Tricks & Tips for Using High Intensity Sweeteners
You might use these sweeteners for creating homemade liqueurs, simple syrups, or fruit syrups, but Zach suggests two key thoughts:
- Artificial sweeteners thicken differently, so you may need to add a thickener. (we worked with Xanthum Gum and found it a little bubbly, so you may need to experiment).
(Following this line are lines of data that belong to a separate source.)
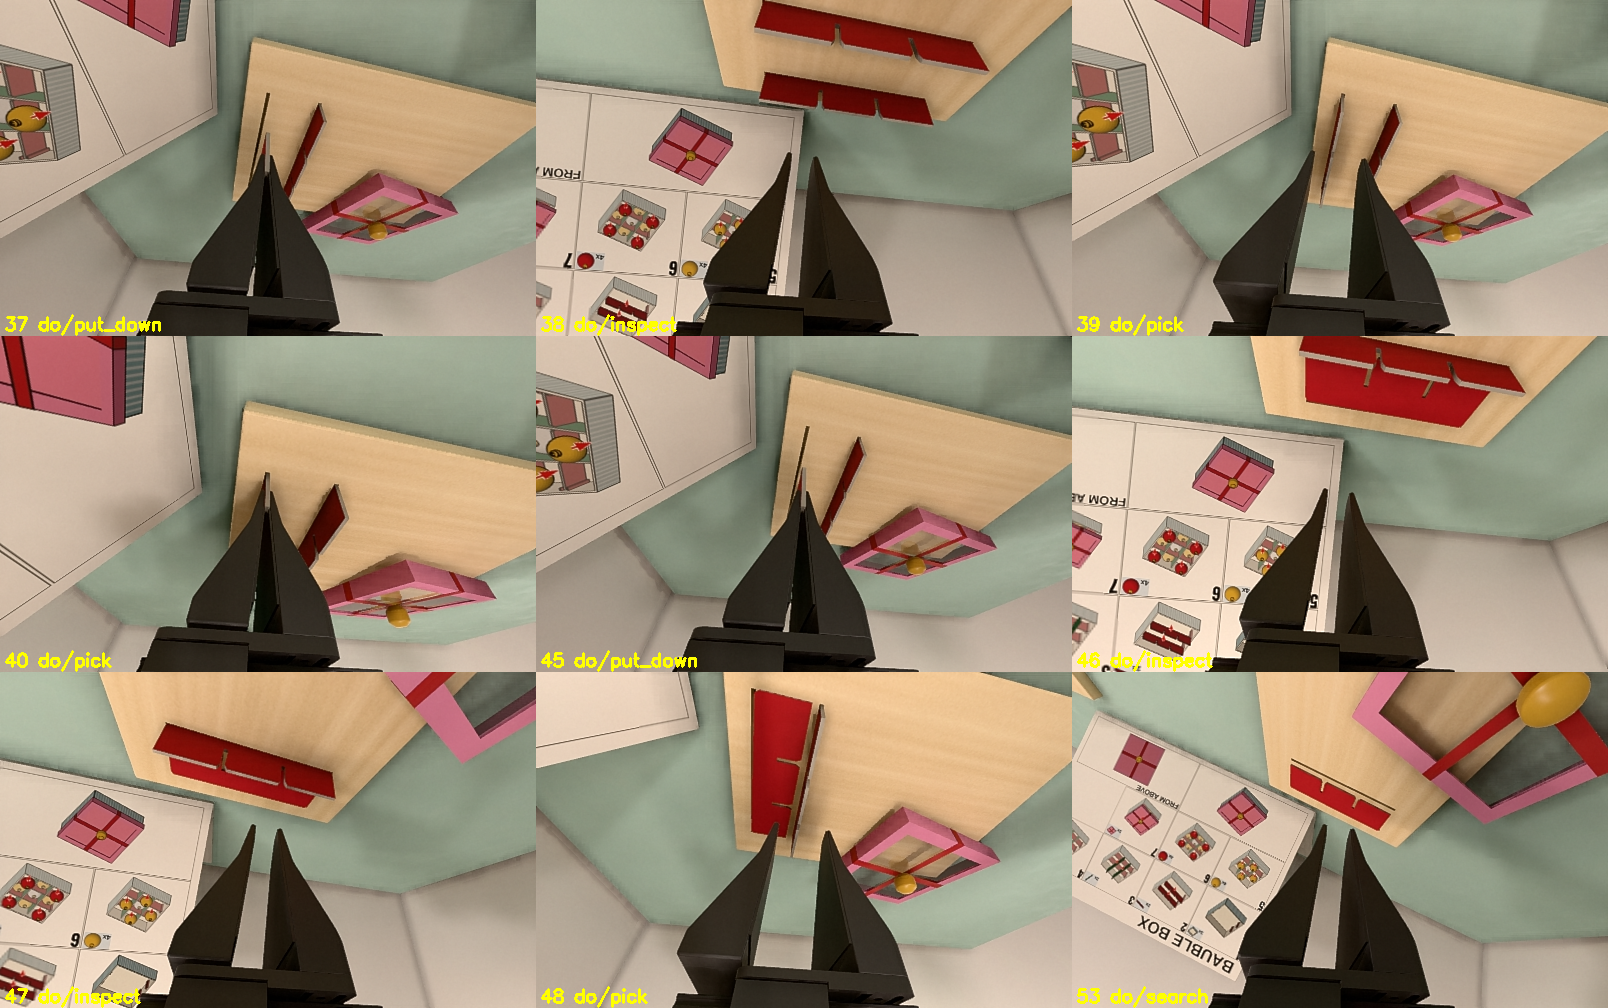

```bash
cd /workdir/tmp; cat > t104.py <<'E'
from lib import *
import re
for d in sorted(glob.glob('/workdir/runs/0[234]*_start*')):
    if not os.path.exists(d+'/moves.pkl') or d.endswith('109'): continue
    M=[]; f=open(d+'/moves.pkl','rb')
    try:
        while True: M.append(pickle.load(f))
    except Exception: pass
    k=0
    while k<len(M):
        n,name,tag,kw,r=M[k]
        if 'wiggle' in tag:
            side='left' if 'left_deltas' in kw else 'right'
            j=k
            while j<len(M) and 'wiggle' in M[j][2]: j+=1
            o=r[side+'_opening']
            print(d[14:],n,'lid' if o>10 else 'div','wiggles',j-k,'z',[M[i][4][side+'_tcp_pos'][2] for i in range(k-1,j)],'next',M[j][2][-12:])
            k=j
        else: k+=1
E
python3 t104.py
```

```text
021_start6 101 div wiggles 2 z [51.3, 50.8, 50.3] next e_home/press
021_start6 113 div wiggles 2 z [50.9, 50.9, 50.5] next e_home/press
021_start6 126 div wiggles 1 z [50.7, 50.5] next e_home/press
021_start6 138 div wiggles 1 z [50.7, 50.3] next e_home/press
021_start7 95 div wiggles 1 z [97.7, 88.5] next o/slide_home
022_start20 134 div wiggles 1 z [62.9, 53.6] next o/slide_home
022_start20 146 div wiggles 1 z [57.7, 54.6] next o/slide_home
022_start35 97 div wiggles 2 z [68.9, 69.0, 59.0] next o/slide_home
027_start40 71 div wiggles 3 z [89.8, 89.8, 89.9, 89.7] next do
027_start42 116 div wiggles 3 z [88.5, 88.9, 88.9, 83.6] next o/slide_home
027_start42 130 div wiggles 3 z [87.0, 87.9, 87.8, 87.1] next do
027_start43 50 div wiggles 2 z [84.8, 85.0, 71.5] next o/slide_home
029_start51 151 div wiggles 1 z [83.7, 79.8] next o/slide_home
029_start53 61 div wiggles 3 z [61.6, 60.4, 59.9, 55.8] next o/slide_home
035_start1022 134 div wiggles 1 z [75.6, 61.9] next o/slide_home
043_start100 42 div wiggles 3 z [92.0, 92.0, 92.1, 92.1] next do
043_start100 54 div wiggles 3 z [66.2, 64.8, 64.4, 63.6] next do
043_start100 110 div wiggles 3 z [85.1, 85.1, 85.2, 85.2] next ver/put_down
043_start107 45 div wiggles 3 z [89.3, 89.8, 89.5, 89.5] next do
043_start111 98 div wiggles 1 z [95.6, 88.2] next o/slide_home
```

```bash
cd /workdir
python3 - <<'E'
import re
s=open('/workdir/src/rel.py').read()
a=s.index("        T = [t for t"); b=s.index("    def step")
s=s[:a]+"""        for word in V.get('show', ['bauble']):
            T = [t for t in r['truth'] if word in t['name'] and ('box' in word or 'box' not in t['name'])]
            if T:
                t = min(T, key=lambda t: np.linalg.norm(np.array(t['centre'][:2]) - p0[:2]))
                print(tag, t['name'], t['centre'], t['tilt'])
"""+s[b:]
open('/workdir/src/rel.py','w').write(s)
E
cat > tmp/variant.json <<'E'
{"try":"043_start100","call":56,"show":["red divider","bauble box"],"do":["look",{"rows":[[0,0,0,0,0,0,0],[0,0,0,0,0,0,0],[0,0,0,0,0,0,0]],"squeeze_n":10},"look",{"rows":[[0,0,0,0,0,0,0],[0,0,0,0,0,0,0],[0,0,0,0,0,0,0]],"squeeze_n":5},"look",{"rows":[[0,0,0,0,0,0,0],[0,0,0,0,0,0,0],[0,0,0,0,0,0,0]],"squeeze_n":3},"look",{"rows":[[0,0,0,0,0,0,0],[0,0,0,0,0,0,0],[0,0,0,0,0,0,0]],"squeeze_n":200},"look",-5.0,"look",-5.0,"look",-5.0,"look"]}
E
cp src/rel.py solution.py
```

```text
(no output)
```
- In general, artificial sweeteners have a shorter shelf life and have different challenges than alcohol sugars, according to Zach:
“When you’re adding high intensity sweeteners, you don’t have that sugar in there, so if there’s anything else for microorganisms to feed off of, then they can grow more readily. With sugar alcohols, you can get that concentration up, and also sugar alcohols generally aren’t able to be used as food for organisms.”
The Brix Scale with Non-Caloric Sweeteners
Common in the world of wine and mixology alike, the Brix scale is often used to measure sweetness. (You may be familiar with it also if you’ve ready David Arnold’s book, Liquid Intelligence. Based on sucrose, the Brix scale doesn’t really translate very well to high intensity sweeteners; because we’re looking at such a small amount of the sweetener, it’s just too hard to measure. (Seriously, we could end up with 1/10 to 1/100 of a Brix degree!)
So this is where we have to revisit the idea of relative sweetness instead of relying on Brix. Jump to minute 33:20 to hear Zach explain how adding more high intensity sweetener will relatively get less sweet due to its diminishing return (I’m no food scientist, so I’ll let him explain this process).
Thanks again Zach!
Thank you again to Zach for showing us not to be afraid of using artificial sweeteners, and taking the time to explain the science behind how they work (especially compared to table sugar AKA sucrose.) The next time I put a jar of relish back on the grocery store shelf because it contains high fructose corn syrup, I’m going to think of Zach’s motto:
“I really am a big proponent of sound food science over marketing and fear, so I encourage people to look at their sources and make sure they are getting reputable sources especially when it comes to sweeteners and health.”